Sunday, 24 November 2013

The Reader

A large hen occupies the apartment: she is so large that she has already demolished several doors in order to pass from one room to another. It is not as though she’s edgy. Nonetheless she is an intellectual hen and spends nearly all of her time reading. In actual fact, she is a consultant of the publishing house A. The publisher sends her all the novels that appear abroad and the hen reads them patiently with her right eye since she she can’t read them with both of her eyes at the same time: her left eye stays closed under her beautiful grey velvety eyelids. From time to time the hen mumbles something inaudible because the print is too small for her, or else she makes a clo-clo sound and flaps her wings, but no one can work out whether she is doing it out of joy or out of boredom. However, when she doesn’t like a book, the intellectual hen will eat it. Later, the publishing house sends an inspector to gather up the remaining titles that the hen has left strewn all over the house – and publishes them. This in the past gave rise to certain complications: some books had been found inside a wardrobe after they had already been published by another publishing house with a most regrettable success. In spite of these facts she is the most influential hen of the book trade.

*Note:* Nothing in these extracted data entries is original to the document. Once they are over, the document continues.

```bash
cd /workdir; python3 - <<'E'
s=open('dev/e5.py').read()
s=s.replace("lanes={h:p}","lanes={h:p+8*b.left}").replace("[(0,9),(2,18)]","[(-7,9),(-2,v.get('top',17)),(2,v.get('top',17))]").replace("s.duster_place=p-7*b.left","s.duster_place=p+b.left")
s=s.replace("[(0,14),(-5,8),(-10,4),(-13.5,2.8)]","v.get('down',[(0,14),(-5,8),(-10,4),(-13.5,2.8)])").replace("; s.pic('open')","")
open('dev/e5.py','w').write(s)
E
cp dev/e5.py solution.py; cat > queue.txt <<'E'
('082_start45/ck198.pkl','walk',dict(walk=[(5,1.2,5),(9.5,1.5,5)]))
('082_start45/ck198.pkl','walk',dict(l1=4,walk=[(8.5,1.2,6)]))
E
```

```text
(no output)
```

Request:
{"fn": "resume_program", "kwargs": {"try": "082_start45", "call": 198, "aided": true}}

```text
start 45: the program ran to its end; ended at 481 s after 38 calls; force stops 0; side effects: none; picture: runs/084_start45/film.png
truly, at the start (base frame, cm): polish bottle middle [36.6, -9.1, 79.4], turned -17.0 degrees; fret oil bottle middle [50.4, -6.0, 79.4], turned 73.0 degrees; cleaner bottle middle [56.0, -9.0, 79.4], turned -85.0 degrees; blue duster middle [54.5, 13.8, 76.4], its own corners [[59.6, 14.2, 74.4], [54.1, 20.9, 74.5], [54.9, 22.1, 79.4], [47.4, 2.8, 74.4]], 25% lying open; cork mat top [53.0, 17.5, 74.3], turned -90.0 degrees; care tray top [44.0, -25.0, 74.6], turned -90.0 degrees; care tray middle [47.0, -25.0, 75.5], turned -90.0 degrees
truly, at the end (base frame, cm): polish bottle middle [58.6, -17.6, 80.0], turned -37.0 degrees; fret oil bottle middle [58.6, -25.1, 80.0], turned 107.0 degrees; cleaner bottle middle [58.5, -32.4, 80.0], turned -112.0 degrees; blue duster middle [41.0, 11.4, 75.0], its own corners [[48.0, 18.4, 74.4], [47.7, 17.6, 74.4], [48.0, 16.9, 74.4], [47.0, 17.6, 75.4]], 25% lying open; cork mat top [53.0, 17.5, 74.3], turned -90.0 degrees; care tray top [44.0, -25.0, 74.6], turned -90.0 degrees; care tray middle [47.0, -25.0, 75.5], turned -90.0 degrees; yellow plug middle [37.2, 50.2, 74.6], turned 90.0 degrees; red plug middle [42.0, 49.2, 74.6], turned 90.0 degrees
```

We don’t what to do with her: apart from knocking down all the doors, she dirties all the rooms and the maid has threatened to leave if the hen doesn’t go. Yet she is such an intelligent animal, her judgements are so exact, her daily habits are so routine. At six in the evening she mounts the sofa and perches on it, shuts her eyes and falls asleep no longer disturbing anyone else. She doesn’t even move to exercise her bodily needs. In the morning we get up and find her in the dining room intent on reading the latest Russian writer from Siberia or the upcoming Latin American star. And she has never once laid an egg.